Touched out = Your toddler wants to climb into your lap, your baby wants to nurse again, your partner wants to hug you. Your skin crawls and you want to scream and run away.
You’ve already lost so much freedom and now you’re feeling like you’ve lost your personal space.⠀
You are not alone! Most mamas, especially introverts, feel this way at least some of the time.
Not only does feeling touched out make us want to scream, but it can also make us feel really guilty.
So what can you do? ⠀
Get some time alone. Even a few minutes every day can help. When your partner comes home, go for a walk for 15 minutes. Take a shower or a bath. Sit in the car and listen to music or a podcast.
If you are a single parent or your partner works too much: accept those offers you’ve shrugged off. A friend, neighbour or family member could spell you for a short time. If no one has offered- ask. Most people would be glad to help out- they just haven’t thought of it.⠀
Start a mindfulness practice. 5 minutes of mindfulness a day doesn’t sound like much but it has made a big difference for lots of people. Practising mindfulness involves breathing methods, guided imagery, and other practices to relax the body and mind and help reduce stress. ⠀
Be kind to yourself. Even if you’re with the kids, give yourself a break. Make a cup of tea. Paint your toenails. Put on some music you like.⠀
Get more support from your partner or friends. Tell them how you’re feeling in a non-blaming way by speaking about your experience. Because your partner/friends are not mind-readers they won’t know what you’re feeling so ask for help.⠀
If you have older kids/toddlers. Connect in non-touch ways. Put on some music and have a dance party with your kids. Play a game of hide-and-seek. Go for a walk and collect leaves, rocks or flowers. Have your child put on a show for you and let him drink up your undivided attention. Make a special effort to catch up with your partner over a glass of wine.⠀
Put yourself first. It’s not selfish. If you’re not taking care of yourself you can’t take care of anyone else. Prioritize your need for sleep, healthy food, and exercise.

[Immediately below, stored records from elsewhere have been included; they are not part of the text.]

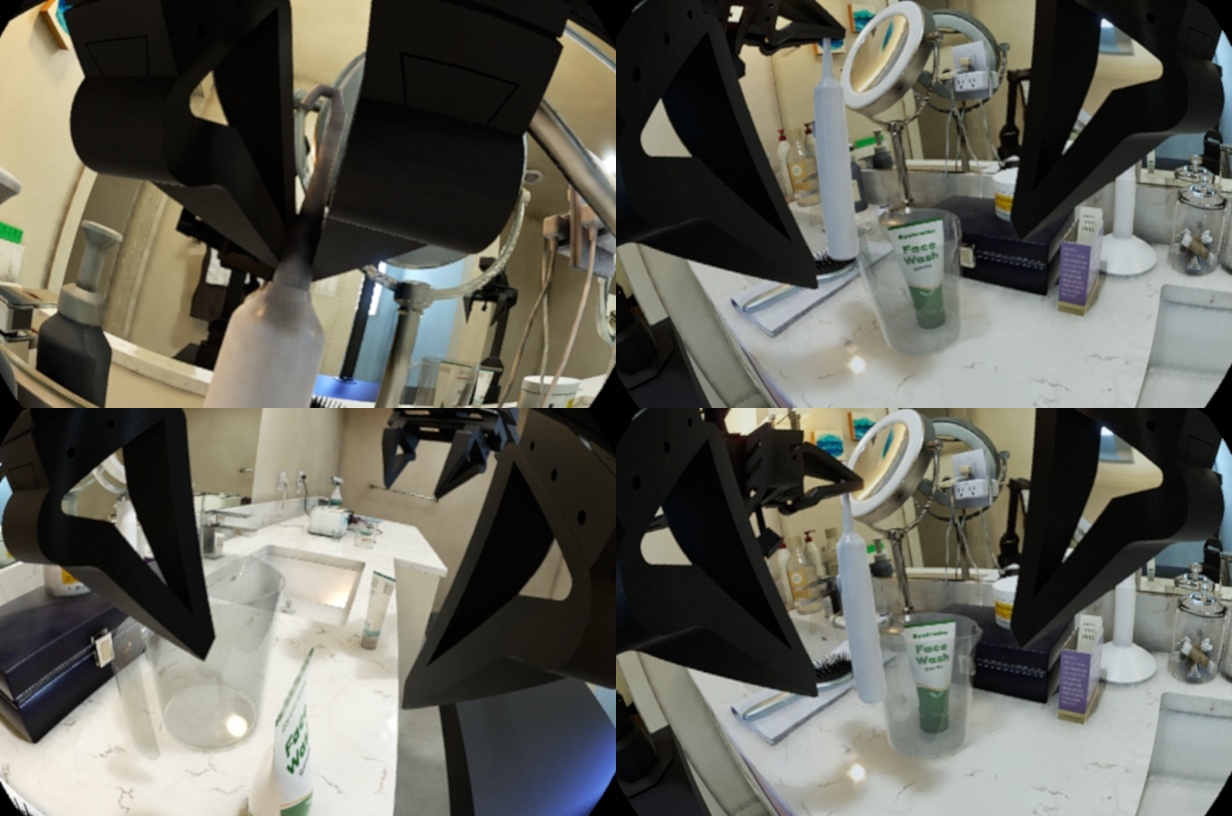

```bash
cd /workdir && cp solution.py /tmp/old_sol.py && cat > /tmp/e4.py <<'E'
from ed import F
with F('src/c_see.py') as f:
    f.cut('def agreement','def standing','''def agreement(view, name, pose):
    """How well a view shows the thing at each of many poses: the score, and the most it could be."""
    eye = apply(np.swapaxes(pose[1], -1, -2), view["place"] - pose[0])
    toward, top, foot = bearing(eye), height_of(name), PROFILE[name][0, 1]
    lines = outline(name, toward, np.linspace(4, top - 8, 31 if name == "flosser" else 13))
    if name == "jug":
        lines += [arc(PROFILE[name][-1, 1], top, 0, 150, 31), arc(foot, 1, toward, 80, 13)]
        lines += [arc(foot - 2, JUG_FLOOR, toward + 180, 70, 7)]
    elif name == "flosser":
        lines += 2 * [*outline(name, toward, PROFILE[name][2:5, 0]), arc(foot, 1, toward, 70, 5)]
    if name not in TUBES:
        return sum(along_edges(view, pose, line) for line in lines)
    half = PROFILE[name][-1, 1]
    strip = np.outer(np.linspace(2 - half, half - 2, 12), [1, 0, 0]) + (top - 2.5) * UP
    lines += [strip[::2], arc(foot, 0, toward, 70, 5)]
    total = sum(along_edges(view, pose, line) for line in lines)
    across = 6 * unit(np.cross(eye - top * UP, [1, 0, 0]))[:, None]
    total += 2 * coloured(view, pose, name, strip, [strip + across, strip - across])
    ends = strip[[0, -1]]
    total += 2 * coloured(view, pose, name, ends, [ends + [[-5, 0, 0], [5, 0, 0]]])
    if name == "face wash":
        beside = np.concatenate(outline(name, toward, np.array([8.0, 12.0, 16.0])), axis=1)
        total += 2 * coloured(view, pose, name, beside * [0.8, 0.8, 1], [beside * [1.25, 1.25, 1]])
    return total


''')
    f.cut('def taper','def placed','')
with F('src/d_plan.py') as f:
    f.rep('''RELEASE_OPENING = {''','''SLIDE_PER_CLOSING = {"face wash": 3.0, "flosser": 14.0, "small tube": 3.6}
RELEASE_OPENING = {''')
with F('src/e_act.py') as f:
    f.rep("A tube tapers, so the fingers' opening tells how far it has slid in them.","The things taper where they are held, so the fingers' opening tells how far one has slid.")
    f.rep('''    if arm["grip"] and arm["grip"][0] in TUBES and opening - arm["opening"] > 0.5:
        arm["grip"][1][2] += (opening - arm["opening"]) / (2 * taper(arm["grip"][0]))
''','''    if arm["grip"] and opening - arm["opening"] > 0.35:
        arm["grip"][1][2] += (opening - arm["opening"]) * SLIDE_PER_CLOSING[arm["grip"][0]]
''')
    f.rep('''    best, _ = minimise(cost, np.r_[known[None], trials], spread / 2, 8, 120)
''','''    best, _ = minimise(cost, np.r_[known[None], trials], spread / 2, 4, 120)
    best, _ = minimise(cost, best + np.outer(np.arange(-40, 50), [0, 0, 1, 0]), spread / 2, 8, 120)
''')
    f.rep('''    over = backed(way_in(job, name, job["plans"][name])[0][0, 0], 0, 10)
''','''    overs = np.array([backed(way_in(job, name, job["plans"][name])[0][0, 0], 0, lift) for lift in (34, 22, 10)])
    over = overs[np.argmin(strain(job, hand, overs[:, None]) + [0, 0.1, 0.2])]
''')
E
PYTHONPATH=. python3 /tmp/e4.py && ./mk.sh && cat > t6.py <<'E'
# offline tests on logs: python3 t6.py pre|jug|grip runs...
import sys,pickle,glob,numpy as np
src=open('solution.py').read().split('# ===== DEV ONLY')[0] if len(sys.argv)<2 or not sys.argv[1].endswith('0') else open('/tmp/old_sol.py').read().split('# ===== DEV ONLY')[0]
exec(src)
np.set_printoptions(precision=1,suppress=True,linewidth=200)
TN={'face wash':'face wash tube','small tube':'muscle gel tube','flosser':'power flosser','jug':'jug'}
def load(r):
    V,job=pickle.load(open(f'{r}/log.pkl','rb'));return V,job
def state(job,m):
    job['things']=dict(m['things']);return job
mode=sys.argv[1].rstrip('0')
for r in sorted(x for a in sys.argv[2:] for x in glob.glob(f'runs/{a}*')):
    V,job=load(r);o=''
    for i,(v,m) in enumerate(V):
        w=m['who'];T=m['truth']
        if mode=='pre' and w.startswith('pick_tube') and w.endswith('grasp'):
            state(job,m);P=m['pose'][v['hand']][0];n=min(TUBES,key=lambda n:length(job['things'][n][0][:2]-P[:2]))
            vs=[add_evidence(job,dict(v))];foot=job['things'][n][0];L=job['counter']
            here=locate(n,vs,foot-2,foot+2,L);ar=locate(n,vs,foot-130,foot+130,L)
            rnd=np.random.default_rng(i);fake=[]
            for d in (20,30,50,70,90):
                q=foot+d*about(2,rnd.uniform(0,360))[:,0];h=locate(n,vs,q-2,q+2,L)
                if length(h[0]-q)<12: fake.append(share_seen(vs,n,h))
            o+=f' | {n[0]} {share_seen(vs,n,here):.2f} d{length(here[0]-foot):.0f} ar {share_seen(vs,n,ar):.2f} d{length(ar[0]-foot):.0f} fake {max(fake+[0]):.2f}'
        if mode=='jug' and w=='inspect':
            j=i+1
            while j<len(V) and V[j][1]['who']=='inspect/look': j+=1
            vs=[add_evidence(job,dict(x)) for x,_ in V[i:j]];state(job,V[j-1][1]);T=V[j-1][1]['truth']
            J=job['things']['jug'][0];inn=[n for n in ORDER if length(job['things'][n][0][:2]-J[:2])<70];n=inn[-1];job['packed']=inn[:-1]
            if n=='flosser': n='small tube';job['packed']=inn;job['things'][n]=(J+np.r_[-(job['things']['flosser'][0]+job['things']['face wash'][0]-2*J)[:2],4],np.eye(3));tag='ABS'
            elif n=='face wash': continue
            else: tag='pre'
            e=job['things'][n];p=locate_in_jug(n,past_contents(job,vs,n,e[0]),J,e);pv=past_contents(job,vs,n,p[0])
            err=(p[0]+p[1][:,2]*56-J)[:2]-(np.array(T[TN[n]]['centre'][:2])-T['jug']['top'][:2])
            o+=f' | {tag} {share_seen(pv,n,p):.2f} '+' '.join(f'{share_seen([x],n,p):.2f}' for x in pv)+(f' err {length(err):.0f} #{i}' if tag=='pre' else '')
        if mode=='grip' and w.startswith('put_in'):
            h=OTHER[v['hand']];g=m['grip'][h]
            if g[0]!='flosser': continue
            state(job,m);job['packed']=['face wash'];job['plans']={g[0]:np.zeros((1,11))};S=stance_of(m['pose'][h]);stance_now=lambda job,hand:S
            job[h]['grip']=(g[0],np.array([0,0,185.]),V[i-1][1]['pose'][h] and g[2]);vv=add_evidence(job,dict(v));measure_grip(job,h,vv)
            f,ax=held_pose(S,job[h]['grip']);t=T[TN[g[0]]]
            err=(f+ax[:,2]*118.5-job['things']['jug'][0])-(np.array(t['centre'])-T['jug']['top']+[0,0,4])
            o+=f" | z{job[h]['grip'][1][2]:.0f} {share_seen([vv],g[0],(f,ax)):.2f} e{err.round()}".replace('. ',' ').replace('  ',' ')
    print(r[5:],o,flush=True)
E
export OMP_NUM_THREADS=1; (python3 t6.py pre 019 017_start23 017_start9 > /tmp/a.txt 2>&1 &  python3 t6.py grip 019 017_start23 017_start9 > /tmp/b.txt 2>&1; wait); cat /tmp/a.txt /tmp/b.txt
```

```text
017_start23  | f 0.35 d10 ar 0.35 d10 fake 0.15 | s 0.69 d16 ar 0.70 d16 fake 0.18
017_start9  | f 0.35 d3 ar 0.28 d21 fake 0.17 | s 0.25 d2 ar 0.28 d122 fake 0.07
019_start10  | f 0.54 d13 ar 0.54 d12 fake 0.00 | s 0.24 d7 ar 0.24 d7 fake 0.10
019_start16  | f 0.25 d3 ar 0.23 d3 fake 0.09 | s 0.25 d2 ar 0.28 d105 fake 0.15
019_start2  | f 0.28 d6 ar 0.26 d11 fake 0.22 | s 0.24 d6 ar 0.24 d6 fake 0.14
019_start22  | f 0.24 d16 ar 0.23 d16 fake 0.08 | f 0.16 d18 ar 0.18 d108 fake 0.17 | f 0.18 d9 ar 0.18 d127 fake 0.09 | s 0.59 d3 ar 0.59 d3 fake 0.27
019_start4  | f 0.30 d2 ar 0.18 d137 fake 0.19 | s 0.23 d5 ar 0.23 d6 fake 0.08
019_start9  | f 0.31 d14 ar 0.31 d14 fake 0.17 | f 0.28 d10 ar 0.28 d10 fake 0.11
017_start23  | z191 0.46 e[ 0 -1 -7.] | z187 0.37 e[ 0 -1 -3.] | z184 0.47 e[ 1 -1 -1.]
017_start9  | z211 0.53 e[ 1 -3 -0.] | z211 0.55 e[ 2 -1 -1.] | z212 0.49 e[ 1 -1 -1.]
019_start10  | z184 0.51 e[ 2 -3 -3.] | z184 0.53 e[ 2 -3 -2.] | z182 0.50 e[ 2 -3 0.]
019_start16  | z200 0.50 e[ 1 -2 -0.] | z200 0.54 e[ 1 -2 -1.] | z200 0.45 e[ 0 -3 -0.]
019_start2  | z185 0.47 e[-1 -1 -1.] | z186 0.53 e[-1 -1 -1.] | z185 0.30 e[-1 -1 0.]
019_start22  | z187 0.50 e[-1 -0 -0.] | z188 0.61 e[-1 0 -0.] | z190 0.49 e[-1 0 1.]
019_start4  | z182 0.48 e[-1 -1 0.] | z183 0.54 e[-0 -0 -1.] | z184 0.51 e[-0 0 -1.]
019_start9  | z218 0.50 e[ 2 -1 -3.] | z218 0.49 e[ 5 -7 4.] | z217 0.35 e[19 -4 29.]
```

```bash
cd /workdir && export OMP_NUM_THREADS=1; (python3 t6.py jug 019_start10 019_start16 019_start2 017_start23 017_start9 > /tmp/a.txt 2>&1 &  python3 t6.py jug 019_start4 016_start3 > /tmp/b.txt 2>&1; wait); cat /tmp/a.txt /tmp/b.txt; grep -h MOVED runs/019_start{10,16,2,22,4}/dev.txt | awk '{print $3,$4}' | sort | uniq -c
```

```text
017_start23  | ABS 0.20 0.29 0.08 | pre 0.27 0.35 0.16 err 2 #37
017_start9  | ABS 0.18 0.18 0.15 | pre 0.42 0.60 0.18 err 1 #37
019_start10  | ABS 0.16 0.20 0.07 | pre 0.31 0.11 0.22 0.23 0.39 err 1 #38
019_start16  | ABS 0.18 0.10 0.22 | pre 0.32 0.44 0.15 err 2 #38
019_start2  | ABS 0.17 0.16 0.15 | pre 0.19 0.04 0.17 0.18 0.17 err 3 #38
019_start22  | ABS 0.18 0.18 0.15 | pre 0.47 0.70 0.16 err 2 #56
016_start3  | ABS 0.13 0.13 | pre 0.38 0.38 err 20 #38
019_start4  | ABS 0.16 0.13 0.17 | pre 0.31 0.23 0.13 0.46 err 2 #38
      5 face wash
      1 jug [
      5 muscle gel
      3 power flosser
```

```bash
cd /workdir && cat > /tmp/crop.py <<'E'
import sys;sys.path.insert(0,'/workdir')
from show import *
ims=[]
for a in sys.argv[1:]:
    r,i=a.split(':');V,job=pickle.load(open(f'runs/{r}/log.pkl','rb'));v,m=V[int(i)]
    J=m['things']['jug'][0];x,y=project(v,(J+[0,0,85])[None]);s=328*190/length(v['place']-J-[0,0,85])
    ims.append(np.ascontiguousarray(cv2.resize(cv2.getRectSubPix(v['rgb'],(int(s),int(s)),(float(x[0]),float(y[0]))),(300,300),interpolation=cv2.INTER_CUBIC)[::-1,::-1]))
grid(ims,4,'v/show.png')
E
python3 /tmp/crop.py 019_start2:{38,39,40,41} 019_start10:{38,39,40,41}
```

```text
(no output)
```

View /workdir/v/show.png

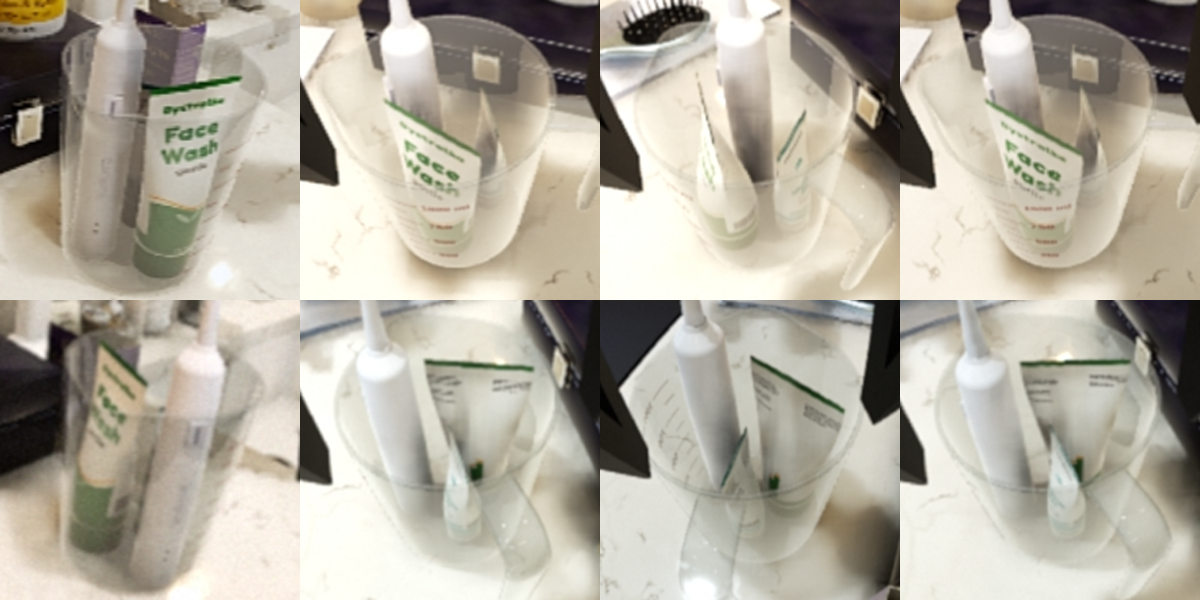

Originally posted 2021-02-25 07:34:51.
11 CommentsLeave a Reply
Thank you for this piece
Love this. So true!
This is me. I don’t even know how to take care of myself anymore. Even when I do ask for sometime to myslef I’m asked why
Hardest part for me is family and friends
Yesterday i felt so frustrated, i was cleaning the house, feeding the pets, my baby wanted to play with me, my husband asking for help and i was so tired! I just srtated crying!!!! Normally i can handle it but this quarentine start afecting me!! I need a little time for myself!!!!!
Relate… thanks to this post ❤️
Now i know why i kept telling my campers that it was “too hot for hugs out” so they’d stop touching me and grabbing at me when i was a counsellor. This post is a huge eye opener on many levels
I needed this. I’ve spent the past few days hiding by separating myself from my son by standing on the backing of the couch so he stops touching my toes, feet and legs. I’m an introvert and I have a hard time with all the constant touching and i kept feeling guilty not understanding why i was having such a hard time being touched. I haven’t been sleeping since I’m a single mom so it makes extra sense why it’s so consistent
I have had times where I have a brief moment of feelings of failure and u feel like you have tried everything and all u want to do is walk away but at the same time the love you feel for ur little one is like no other!
I take a deep breath and I ask myself to let my walls down and give him a big big cuddle. The love and cries are great to share together, even if he wants to be put back down, I just breathe him in and all the negativity and frustration melts away. 👶 💕
OHMG this is me after a 12 hour shift in the hospital. And then this is me mid day when my husband gets home from work since I’ve been on leave. You just think, I can’t touch another person. Wait, you want me to have SEX with you?!? NOPE. Don’t even touch me.